Assets and Liabilities Measured at Fair Value on a Nonrecurring Basis
Certain assets and liabilities are reported at fair value on a nonrecurring basis in Callon’s Consolidated Balance Sheet. The following methods and assumptions were used to estimate the fair values:
Asset Retirement Obligations Incurred in Current Period. Callon estimates the fair value of AROs based on discounted cash flow projections using numerous estimates, assumptions and judgments regarding such factors as (1) the existence of a legal obligation for an ARO, (2) amounts and timing of settlements, (3) the credit-adjusted risk-free rate to be used and (4) inflation rates. AROs incurred during the nine months ended September 30, 2012, including upward revisions of $0, were Level 3 fair value measurements. See Note 8, Asset Retirement Obligations, which provides a summary of changes in the ARO liability.
Note 7 - Income Taxes
The effective tax rate for the nine months ended September 30, 2012 and 2011 was 33% and 0%, respectively. The variance is attributable to the impact of the valuation allowance against the Company's net deferred tax asset throughout 2011 until it was reversed as of December 31, 2011. The most significant change from 2011 to 2012 other than the valuation allowance was an increase in the expected statutory depletion rate in 2012.

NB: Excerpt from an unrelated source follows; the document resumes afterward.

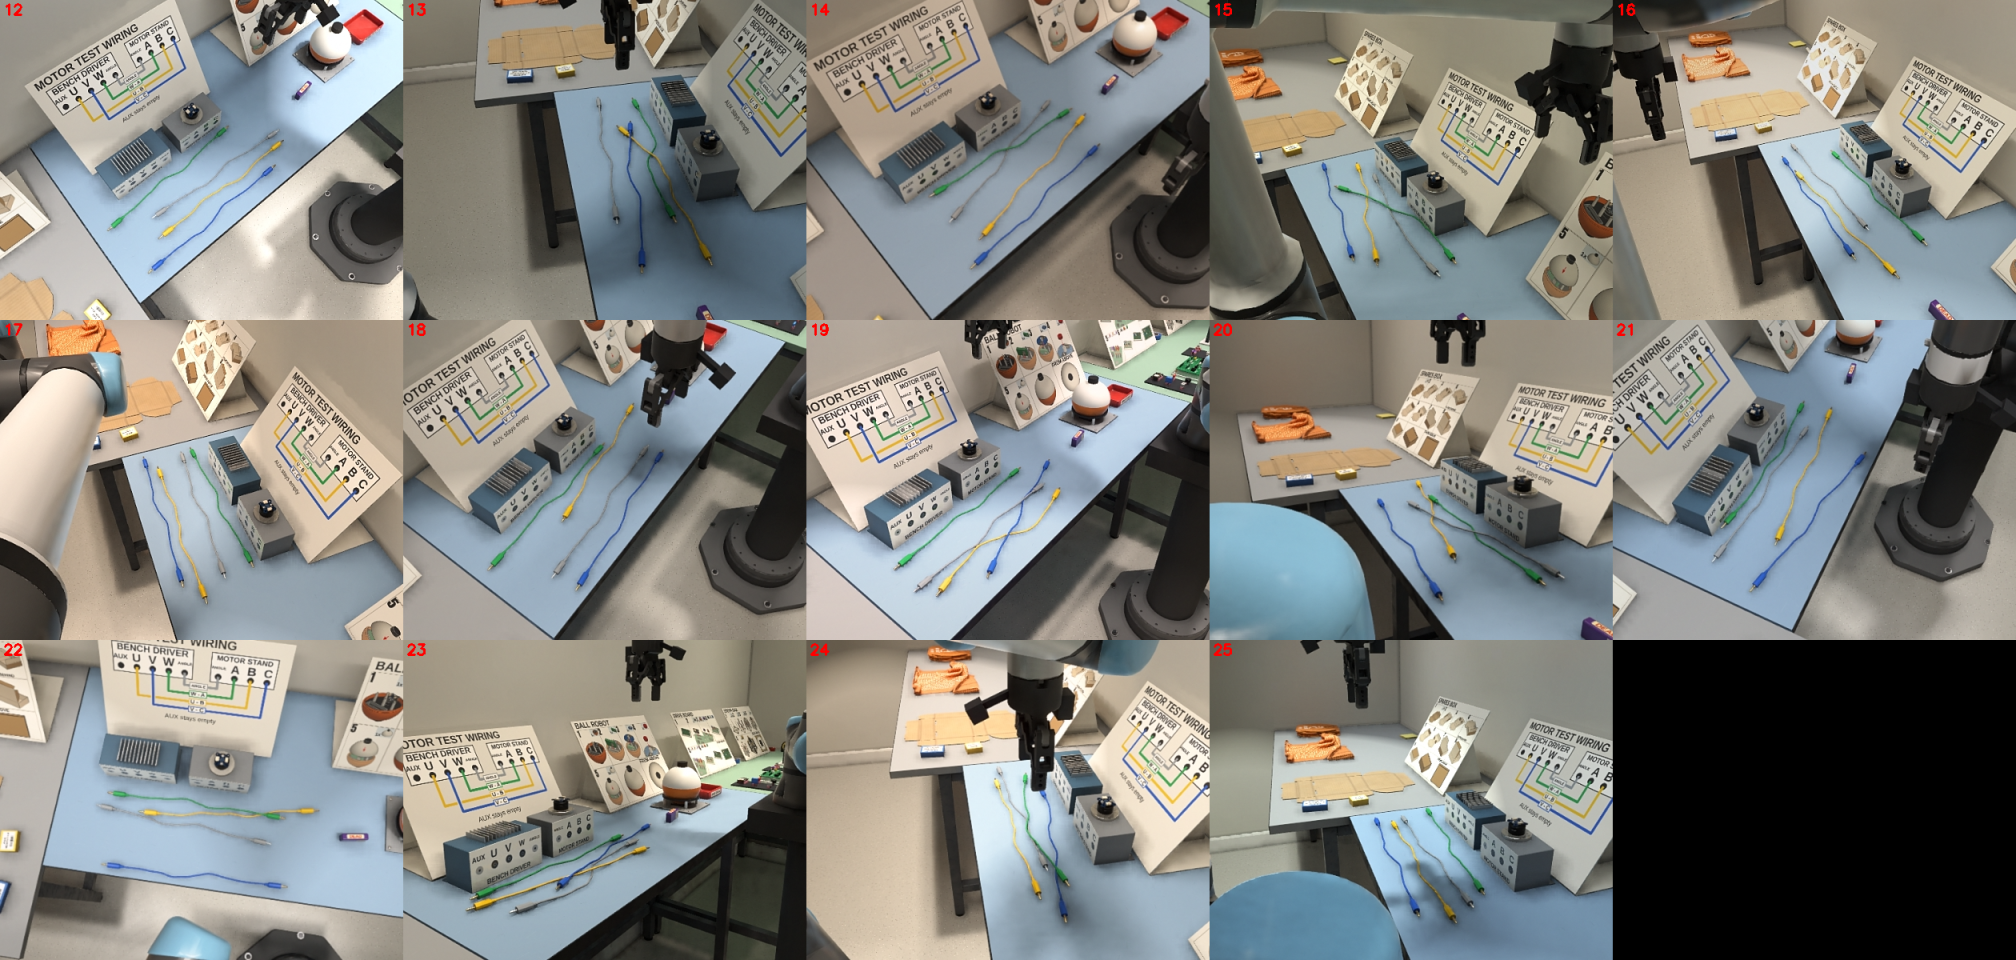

We have no liability for uncertain tax positions or any accrued interest or penalties as of September 30, 2012.
Note 8 - Asset Retirement Obligations
The following table summarizes the Company’s asset retirement obligations activity for the nine months ended September 30, 2012:
|
| | | | |
Asset retirement obligations at January 1, 2012 | | $ | 13,938 |
|
Accretion expense | | 1,709 |
|
Liabilities incurred | | 202 |
|
Liabilities settled | | (660 | ) |
Revisions to estimate | | (1,185 | ) |
Asset retirement obligations at end of period | | 14,004 |
|
Less: Current asset retirement obligations | | 2,340 |
|
Long-term asset retirement obligations at September 30, 2012 | | $ | 11,664 |
|
Liabilities settled primarily relate to properties located in the Gulf of Mexico that were plugged and abandoned during the period.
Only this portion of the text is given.